Giancarlo Nicastro, CEO of SiiLA
The Covid-19 pandemic forced most companies to adapt their businesses quickly. Working from home was not a reality for the vast majority of organizations, and it now has become a regular thing for teams from the most varied areas of companies in a matter of a few days or weeks.
In this context came the challenges brought by the crisis generated by the spread of the virus. Companies needed to cut their budgets, fearing what the economic crisis would bring to their businesses and because they were unable to see the end of the pandemic, which now seems closer. At that first moment, even in the first months of isolation, many companies considered closing their headquarters and implementing a permanent remote work regime without hesitation.
Over a year has passed, and we are seeing the movement of many companies, which had abandoned their headquarters, returning to physical spaces or looking for new addresses for their broader and more flexible businesses. This trend shows us that the theory that offices would end did not materialize, and on the contrary, work environments have gained and will continue to be relevant for organizations.

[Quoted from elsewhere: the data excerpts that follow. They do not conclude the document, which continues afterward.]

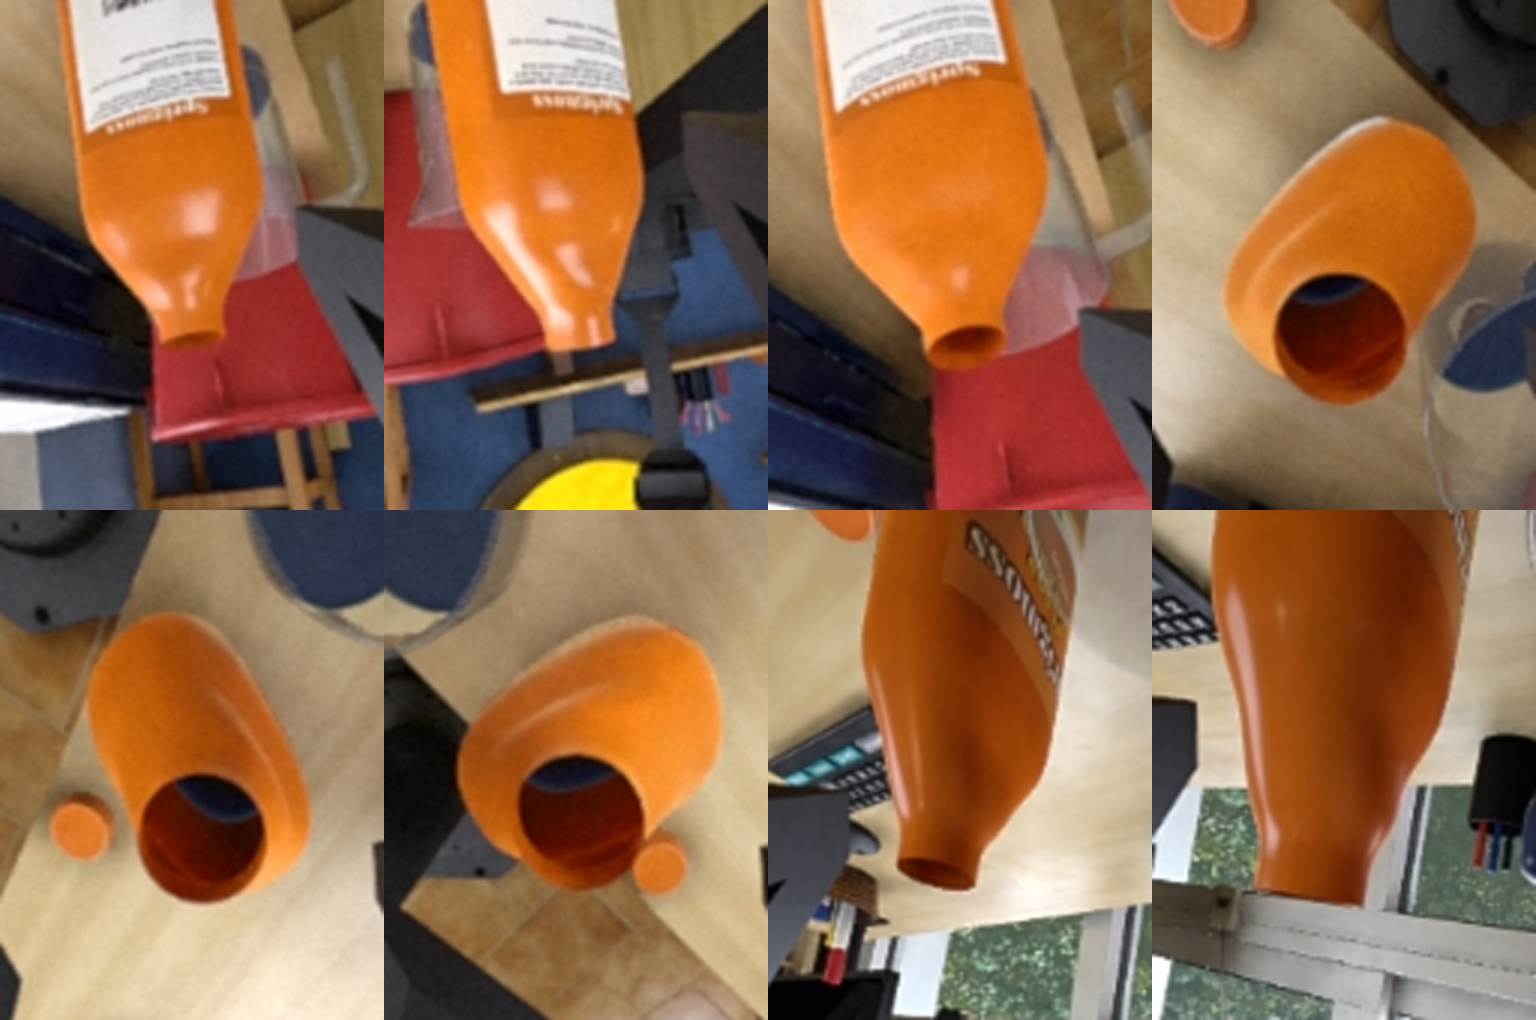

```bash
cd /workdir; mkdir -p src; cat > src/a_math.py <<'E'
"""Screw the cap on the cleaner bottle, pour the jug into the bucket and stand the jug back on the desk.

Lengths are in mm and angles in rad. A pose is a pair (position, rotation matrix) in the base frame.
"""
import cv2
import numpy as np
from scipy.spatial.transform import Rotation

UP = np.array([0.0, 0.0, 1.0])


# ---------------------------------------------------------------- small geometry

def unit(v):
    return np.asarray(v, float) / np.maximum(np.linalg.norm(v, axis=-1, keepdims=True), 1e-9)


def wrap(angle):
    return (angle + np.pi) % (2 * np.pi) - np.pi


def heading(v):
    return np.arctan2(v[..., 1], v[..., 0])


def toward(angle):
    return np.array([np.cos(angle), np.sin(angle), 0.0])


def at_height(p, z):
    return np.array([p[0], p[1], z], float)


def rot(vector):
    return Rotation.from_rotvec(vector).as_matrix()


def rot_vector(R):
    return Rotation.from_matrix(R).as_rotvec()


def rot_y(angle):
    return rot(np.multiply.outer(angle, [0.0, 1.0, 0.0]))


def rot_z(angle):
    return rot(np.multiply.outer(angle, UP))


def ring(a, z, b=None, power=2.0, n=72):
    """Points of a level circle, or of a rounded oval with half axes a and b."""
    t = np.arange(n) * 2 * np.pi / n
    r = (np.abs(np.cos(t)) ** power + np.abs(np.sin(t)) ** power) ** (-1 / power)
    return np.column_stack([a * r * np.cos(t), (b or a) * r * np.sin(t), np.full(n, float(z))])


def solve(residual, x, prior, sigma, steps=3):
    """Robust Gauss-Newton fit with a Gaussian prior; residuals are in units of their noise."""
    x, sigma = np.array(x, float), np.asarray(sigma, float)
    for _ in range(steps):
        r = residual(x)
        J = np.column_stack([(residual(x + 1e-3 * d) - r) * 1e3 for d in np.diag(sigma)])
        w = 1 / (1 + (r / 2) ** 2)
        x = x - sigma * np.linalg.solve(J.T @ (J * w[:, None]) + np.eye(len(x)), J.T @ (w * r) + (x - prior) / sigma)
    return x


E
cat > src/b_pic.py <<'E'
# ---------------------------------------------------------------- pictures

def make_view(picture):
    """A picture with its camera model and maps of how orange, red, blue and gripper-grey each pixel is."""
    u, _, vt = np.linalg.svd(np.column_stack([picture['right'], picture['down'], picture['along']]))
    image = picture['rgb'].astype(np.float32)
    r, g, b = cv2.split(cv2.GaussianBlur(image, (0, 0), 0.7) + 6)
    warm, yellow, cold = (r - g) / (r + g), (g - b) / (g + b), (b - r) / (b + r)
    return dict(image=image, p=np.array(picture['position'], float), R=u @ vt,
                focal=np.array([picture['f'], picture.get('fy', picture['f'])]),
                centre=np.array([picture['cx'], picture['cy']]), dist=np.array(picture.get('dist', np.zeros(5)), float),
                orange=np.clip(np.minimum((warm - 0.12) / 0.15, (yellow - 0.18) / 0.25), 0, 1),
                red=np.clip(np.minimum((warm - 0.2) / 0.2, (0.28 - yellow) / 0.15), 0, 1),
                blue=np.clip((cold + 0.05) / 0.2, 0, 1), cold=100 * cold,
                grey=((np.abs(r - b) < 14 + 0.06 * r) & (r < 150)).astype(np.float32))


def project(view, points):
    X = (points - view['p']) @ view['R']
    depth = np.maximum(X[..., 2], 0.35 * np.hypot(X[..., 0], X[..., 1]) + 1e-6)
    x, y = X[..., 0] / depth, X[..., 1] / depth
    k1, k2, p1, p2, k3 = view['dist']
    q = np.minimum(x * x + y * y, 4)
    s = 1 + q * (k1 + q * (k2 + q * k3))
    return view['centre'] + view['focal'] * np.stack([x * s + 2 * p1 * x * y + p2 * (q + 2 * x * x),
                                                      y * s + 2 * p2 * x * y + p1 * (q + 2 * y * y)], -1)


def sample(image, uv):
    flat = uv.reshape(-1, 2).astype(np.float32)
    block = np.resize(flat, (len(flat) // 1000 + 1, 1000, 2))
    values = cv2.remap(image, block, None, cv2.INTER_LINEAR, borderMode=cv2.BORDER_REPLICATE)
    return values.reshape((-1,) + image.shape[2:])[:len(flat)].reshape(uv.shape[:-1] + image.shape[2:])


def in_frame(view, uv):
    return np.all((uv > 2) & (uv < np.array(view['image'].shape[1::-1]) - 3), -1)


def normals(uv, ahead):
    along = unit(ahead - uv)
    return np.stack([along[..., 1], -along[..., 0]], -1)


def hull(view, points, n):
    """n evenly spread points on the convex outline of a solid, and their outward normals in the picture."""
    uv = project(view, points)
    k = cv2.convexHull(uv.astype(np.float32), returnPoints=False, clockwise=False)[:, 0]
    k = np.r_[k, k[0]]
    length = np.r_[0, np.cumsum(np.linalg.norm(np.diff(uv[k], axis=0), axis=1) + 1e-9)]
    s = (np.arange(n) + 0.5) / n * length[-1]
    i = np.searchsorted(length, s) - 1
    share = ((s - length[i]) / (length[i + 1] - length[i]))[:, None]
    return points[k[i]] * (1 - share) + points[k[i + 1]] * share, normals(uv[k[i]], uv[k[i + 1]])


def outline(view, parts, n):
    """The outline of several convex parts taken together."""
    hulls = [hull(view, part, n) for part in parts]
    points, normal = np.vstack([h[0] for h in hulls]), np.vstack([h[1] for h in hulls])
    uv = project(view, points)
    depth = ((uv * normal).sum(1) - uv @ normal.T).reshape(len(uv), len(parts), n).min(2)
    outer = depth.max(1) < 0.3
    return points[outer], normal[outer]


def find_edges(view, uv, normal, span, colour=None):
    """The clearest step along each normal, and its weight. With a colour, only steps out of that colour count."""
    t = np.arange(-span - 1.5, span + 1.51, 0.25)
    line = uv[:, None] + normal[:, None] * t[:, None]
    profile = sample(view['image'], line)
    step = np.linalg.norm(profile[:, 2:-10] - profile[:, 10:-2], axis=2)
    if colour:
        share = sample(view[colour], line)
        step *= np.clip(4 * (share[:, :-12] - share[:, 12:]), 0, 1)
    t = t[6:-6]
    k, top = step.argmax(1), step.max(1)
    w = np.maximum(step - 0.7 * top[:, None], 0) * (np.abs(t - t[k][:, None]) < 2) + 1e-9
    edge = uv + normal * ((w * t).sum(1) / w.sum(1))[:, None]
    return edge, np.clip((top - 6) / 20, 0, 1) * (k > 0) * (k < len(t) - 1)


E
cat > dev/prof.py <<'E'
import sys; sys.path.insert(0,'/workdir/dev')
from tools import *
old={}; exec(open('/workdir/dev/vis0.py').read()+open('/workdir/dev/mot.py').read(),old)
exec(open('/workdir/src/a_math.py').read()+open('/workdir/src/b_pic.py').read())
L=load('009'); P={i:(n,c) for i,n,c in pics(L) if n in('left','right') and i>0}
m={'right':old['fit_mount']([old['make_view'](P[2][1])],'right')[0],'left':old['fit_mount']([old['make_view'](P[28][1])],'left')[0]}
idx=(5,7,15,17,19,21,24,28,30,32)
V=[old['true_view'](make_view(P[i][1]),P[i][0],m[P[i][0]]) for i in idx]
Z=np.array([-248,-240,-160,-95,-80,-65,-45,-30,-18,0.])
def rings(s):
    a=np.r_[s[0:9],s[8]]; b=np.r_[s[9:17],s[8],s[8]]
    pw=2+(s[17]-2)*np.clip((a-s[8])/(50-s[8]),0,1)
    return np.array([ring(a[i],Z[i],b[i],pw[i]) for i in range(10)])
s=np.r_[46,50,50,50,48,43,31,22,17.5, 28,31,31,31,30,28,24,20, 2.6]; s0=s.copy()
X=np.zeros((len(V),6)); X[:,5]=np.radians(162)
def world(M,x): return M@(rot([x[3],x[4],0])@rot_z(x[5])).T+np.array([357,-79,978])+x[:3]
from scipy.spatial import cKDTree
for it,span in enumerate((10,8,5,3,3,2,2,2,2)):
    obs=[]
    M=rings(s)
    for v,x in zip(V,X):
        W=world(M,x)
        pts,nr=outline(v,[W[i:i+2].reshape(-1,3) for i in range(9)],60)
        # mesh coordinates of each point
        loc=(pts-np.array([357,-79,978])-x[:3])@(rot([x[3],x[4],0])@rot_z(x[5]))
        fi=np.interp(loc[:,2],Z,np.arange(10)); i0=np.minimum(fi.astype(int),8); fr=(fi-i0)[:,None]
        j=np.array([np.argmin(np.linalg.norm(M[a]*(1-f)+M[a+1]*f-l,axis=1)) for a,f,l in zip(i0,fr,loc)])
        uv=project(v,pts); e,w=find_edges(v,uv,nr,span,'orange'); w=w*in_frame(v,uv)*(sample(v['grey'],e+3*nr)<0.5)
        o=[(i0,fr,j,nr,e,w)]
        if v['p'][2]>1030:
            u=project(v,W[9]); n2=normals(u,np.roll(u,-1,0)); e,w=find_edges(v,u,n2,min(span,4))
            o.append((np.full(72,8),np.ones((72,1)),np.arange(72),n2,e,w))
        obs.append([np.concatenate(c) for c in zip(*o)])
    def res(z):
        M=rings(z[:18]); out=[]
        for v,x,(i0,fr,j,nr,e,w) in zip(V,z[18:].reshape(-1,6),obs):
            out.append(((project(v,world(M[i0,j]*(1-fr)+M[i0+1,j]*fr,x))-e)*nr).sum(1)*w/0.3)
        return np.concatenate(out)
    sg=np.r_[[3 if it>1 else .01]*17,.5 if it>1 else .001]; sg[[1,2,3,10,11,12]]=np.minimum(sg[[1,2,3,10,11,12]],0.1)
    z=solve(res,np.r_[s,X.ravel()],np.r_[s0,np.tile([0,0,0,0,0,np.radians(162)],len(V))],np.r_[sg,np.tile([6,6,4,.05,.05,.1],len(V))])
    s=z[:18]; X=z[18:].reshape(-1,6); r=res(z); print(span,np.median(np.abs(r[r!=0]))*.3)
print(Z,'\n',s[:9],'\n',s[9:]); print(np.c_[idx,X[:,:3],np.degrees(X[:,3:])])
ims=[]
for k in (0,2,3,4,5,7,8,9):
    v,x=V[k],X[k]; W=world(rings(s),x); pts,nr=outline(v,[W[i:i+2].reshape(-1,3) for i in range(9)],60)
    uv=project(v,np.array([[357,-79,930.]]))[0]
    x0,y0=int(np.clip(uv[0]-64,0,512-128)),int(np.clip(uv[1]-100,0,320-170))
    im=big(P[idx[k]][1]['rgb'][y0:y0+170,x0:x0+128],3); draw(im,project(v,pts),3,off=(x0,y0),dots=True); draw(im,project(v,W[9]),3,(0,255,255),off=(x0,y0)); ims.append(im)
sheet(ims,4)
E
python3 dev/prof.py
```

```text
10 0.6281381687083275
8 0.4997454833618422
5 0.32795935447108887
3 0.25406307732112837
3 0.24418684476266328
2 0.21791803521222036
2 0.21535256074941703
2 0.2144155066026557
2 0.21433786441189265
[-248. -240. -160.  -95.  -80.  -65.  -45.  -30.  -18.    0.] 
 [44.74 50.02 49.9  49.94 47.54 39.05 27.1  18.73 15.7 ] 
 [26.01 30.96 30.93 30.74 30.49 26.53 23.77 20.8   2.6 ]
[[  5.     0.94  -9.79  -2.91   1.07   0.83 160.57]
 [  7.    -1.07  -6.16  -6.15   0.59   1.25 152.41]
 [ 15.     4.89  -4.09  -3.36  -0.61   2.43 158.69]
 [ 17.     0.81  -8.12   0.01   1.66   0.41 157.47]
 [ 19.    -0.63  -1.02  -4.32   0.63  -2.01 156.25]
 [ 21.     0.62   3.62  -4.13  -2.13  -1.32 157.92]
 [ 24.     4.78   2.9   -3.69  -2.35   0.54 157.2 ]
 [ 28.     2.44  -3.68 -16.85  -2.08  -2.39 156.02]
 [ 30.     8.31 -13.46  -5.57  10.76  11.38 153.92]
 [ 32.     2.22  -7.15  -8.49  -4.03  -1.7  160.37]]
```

We can see the translation of this market movement into numbers in SiiLA itself. Our advertising platform on SPOT for commercial real estate, offices and coworking spaces on the São Paulo-Rio axis is among the most accessed advertisements.
We can conclude that this return from companies to offices is mainly due to organizational and cultural aspects that the available technologies are not yet capable of delivering. Headquarters continue to be fundamental gears for companies, and the workspace, or workplace, will continue to be essential for the collaboration and dissemination of the organizational culture.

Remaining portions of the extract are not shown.